When dining in, patrons can choose the sit at a table, or dine in a separate section seated on the floor. Habibi said parties call to reserve these few areas.

“In our country, we sit on the floor and we eat, so that’s the concept we brought here,” she said. “We made tables that you can sit around and you are sitting on the floor. It’s a little back-home touch.”

Woman of the world

Habibi’s forced foray into entrepreneurship came in 1983 when she opened a deli in Rego Park. While the venture proved unsuccessful, she did not give up on her talents.

She opened —and ultimately closed — a number of restaurants throughout Suffolk after traveling the world over as a chef for various airlines.

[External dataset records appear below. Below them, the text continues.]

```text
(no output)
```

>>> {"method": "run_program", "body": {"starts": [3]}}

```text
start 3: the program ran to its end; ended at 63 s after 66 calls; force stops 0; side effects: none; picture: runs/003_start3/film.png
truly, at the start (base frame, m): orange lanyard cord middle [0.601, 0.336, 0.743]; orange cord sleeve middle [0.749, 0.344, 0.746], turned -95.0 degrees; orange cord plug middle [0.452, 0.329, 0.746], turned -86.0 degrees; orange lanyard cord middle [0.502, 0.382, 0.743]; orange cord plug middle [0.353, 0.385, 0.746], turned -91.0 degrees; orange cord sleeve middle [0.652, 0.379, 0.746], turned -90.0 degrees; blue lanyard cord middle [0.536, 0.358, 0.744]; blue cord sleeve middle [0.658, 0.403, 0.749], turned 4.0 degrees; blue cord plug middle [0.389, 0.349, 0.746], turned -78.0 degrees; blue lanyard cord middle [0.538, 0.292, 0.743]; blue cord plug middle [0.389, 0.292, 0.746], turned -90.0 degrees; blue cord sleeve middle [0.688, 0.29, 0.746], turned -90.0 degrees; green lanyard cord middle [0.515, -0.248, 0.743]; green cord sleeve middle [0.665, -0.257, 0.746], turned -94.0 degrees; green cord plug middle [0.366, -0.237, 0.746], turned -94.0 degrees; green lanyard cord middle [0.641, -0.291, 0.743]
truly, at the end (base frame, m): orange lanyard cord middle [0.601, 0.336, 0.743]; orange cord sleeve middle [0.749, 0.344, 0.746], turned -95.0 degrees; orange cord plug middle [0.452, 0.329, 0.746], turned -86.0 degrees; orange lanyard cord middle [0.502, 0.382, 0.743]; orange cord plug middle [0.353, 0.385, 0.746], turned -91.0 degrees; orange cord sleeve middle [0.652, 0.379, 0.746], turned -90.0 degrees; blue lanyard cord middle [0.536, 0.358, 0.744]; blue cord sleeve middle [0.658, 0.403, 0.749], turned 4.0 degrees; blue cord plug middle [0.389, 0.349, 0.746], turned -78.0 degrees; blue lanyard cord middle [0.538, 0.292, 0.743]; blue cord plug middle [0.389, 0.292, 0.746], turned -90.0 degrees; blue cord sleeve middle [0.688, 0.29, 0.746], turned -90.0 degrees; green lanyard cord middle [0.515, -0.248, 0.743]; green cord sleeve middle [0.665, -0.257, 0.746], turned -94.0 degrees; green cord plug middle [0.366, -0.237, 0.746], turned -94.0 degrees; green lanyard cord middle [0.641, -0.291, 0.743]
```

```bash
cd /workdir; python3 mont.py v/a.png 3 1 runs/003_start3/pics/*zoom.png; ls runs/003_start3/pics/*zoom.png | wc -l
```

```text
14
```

She ventured to hubs across the globe for weeks at a time, shared recipes and techniques and supervised the cooking of thousand of meals daily.

Now, she is grounded in Selden and Hauppauge. At 62, she wants to have a manageable footprint, but has no thoughts of slowing down or retiring.

“I don’t go to the gym; this is my gym,” she said of Clay Oven. “I come, I run, I do this and that, I keep myself active.”